Dalam masyarakat yang berbeda, usia dapat dilihat atau diperlakukan
secara berbeda. Misalnya, usia dapat diukur mulai dari konsepsi atau sejak
lahir, dan mulai pada usia nol atau usia satu. Transisi seperti mencapai
pubertas , usia mayoritas, atau pensiun seringkali penting secara sosial.
Konsep penuaan yang berhasil dan penuaan yang sehat mengacu pada
aspek sosial dan fisik dari proses penuaan. Jika dikaitan dengan
kebudayaan kita dapat mengambil salah satu contoh yaitu budaya inut,
Budaya Inuit adalah contoh di mana ulang tahun tidak dirayakan karena
kedewasaan tidak ditandai dalam hal tahun. Budaya Navajo adalah satu
lagi di mana usia tidak dihitung selama bertahun-tahun berlalu sejak lahir.
Dalam hal ini, usia diukur melalui tonggak tertentu dalam kehidupan
seseorang, seperti saat pertama kali mereka tertawa. Dalam budaya di
mana usia tidak diukur dengan tahun sejak lahir, sebagian besar individu
tidak tahu berapa usia mereka dalam tahun. Orang-orang dalam budaya ini
mungkin lebih penting dalam aspek lain dari kelahiran mereka, seperti
musim, praktik pertanian, atau koneksi spiritual yang terjadi ketika
mereka dilahirkan. Suatu budaya juga dapat memilih untuk menempatkan
penekanan yang lebih besar pada garis keturunan keluarga daripada usia,
seperti yang dilakukan dalam masyarakat Maya. Orang dewasa Maya tidak
akan menentukan tanggung jawab dan status anak dalam hal usia
berdasarkan tahun, melainkan oleh senioritas relatif terhadap orang lain
dalam keluarga atau komunitas. Tujuan utama menghitung usia dalam hal
tahun sejak kelahiran adalah untuk kenyamanan pengelompokan individu
berdasarkan usia, seperti yang diperlukan dalam masyarakat industri.

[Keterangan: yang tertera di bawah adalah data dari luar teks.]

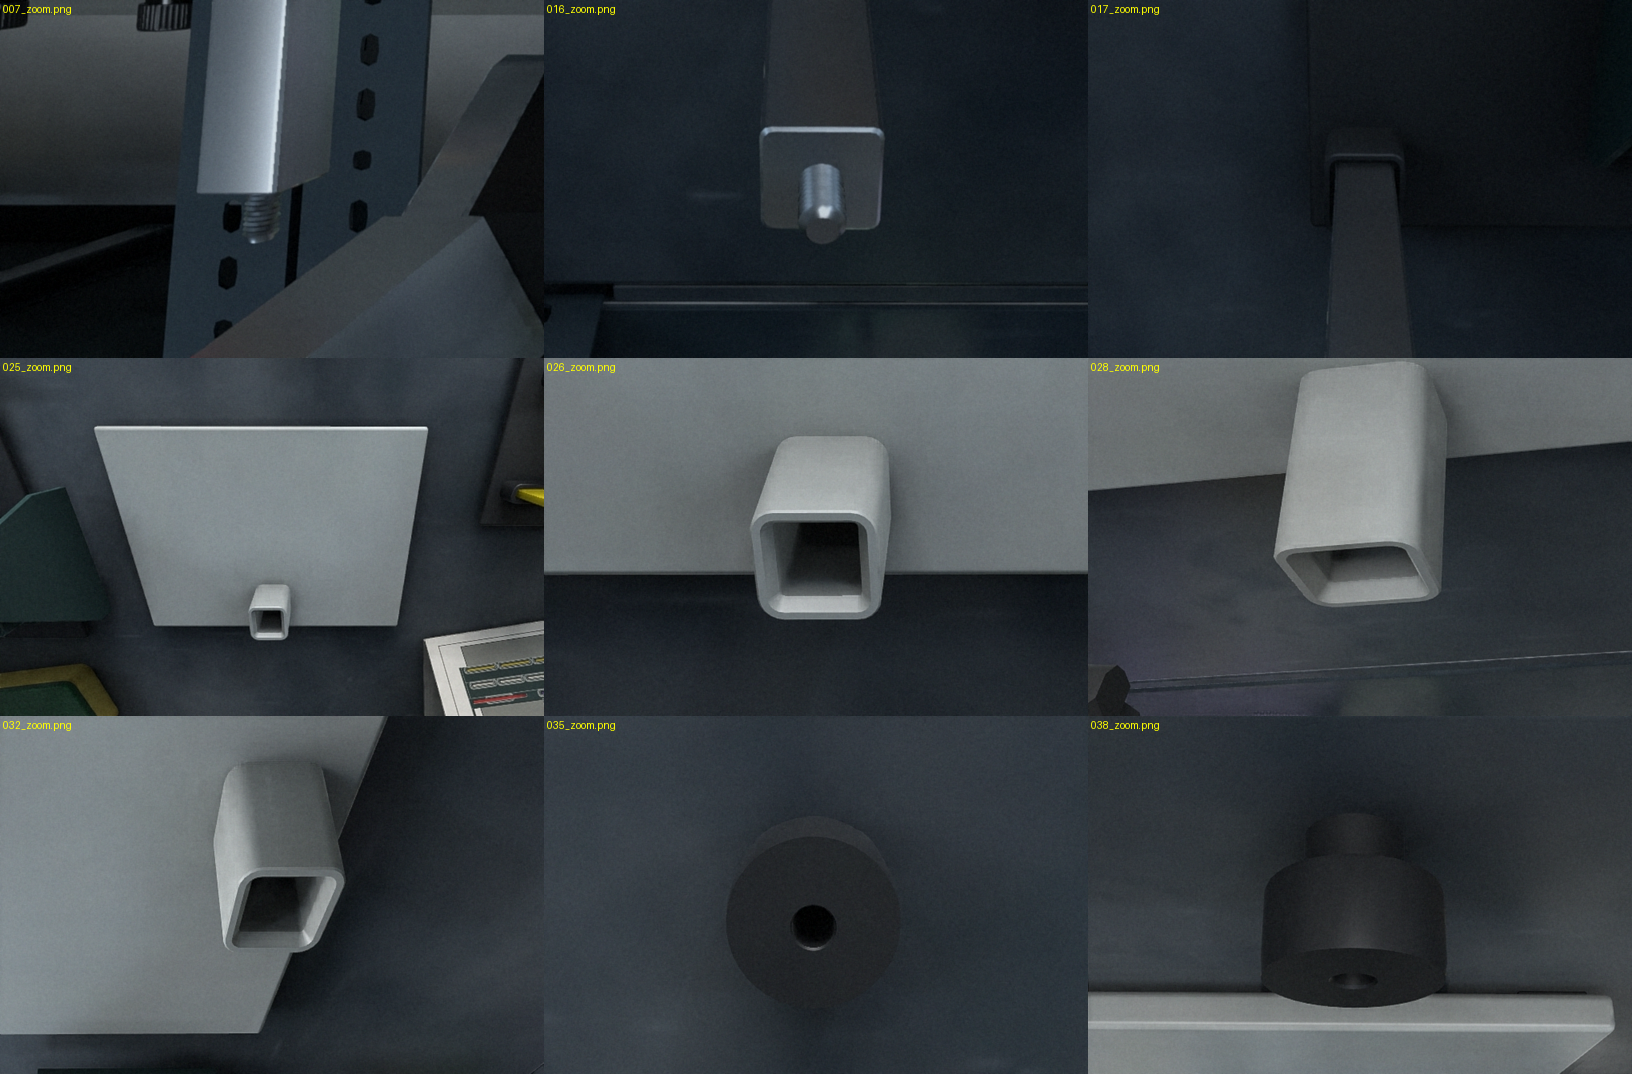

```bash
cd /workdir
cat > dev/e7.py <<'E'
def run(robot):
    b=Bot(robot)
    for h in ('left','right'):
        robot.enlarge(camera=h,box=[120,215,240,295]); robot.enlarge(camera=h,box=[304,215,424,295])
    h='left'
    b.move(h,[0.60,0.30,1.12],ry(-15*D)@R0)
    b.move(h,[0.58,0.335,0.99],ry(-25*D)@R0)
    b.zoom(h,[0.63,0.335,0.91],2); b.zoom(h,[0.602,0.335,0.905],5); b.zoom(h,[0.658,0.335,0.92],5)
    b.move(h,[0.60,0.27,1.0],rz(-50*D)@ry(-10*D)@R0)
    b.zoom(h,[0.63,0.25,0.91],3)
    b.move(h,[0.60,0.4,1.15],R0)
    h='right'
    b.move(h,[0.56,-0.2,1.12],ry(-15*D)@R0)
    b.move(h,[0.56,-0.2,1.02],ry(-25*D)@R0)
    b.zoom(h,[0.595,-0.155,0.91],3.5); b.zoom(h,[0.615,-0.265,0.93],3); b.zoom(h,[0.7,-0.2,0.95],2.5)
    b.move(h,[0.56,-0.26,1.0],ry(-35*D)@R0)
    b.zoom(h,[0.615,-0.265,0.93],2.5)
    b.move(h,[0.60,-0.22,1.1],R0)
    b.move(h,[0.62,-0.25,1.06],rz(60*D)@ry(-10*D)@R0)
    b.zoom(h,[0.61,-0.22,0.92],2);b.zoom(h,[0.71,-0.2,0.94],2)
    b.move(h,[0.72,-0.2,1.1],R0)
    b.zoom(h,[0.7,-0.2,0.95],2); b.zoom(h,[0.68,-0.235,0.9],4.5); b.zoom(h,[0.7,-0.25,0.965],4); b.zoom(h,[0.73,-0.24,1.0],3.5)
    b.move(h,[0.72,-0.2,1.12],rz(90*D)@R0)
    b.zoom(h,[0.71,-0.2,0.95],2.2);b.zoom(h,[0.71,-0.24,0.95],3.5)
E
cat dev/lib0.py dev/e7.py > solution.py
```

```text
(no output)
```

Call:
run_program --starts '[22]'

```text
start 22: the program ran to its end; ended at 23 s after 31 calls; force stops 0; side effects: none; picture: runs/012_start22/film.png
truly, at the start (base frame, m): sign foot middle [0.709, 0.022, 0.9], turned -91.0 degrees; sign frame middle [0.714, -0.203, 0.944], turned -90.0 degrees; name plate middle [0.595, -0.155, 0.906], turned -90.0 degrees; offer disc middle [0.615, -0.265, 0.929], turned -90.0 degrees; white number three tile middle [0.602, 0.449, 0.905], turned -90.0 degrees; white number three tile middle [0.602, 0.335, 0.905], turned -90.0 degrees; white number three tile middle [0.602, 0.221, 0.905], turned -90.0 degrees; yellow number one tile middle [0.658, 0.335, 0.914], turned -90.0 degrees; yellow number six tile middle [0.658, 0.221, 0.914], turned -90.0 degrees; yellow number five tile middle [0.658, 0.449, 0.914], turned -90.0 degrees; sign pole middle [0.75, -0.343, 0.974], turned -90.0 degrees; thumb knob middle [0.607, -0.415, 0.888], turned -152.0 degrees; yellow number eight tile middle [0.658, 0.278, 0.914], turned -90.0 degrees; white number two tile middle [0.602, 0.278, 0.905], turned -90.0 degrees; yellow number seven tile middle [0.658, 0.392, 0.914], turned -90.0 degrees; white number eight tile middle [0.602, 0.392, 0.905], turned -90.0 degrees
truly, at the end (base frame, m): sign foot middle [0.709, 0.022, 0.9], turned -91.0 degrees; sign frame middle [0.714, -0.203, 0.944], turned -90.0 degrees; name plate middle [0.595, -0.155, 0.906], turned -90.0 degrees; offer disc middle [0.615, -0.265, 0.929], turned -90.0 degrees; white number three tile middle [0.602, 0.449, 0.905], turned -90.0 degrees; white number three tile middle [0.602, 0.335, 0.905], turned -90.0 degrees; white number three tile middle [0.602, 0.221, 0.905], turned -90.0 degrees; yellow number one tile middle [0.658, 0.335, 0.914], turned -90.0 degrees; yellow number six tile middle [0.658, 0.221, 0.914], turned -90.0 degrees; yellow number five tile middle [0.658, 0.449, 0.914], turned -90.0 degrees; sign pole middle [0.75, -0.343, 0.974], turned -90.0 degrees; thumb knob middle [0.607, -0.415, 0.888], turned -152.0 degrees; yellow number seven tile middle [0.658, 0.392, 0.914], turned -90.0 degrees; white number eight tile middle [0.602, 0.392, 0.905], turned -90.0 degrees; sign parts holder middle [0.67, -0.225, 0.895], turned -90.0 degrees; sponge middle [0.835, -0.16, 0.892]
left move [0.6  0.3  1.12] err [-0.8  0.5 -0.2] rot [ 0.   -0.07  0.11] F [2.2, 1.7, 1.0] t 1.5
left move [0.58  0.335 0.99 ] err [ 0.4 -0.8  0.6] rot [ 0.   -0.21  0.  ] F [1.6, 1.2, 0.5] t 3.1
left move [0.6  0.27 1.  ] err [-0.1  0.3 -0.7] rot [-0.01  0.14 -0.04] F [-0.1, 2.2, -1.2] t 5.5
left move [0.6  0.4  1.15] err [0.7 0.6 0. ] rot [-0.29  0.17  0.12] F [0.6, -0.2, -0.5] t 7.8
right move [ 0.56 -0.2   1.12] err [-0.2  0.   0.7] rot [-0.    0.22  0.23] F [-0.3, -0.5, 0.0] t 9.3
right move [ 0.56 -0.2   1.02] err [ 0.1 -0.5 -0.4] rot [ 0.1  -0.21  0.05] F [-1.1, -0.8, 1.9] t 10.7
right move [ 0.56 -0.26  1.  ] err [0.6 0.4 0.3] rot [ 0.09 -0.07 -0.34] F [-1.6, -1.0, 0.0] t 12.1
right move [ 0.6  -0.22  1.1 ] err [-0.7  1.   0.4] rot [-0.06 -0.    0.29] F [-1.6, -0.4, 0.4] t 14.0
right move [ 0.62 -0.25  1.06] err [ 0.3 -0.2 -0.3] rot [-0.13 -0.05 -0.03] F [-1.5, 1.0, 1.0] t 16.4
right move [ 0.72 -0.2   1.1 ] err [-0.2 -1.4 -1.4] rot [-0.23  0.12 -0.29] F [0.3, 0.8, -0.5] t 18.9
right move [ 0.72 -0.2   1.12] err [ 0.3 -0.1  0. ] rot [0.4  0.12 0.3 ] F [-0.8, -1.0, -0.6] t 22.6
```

Praktik medis dan sekolah wajib yang dihasilkan dari industrialisasi
sebagian besar diperhitungkan dalam kebutuhan untuk menghitung usia
dalam hal tahun sejak lahir. Bahkan di masyarakat kebarat-baratan seperti
Amerika Serikat, usia dalam hal tahun sejak kelahiran tidak dimulai
sampai pertengahan 1800-an.
4
Memahami budaya yang dianut oleh klien/keluarga merupakan
salah satu kunci keberhasilan dalam memberikan pelayanan keperawatan
yaitu dengan pendekatan transkultural. Hal ini didasarkan pada ilmu dan
kiat yang mencakup pemberian pelayanan secara bio-psiko-sosio-kultural
dan spiritual secara komprehensif baik menghargai perilaku caring, nilai-
nilai keyakinan tentang sehat-sakit, pola-pola tingkah laku yang bertujuan
mengembangkan pengetahuan yang ilmiah dan humanistik (Sunaryo,
2014). Proses keperawatan digunakan karena merupakan suatu pendekatan
yang terorganisasi dan sistematis dalam menelaah respons klien.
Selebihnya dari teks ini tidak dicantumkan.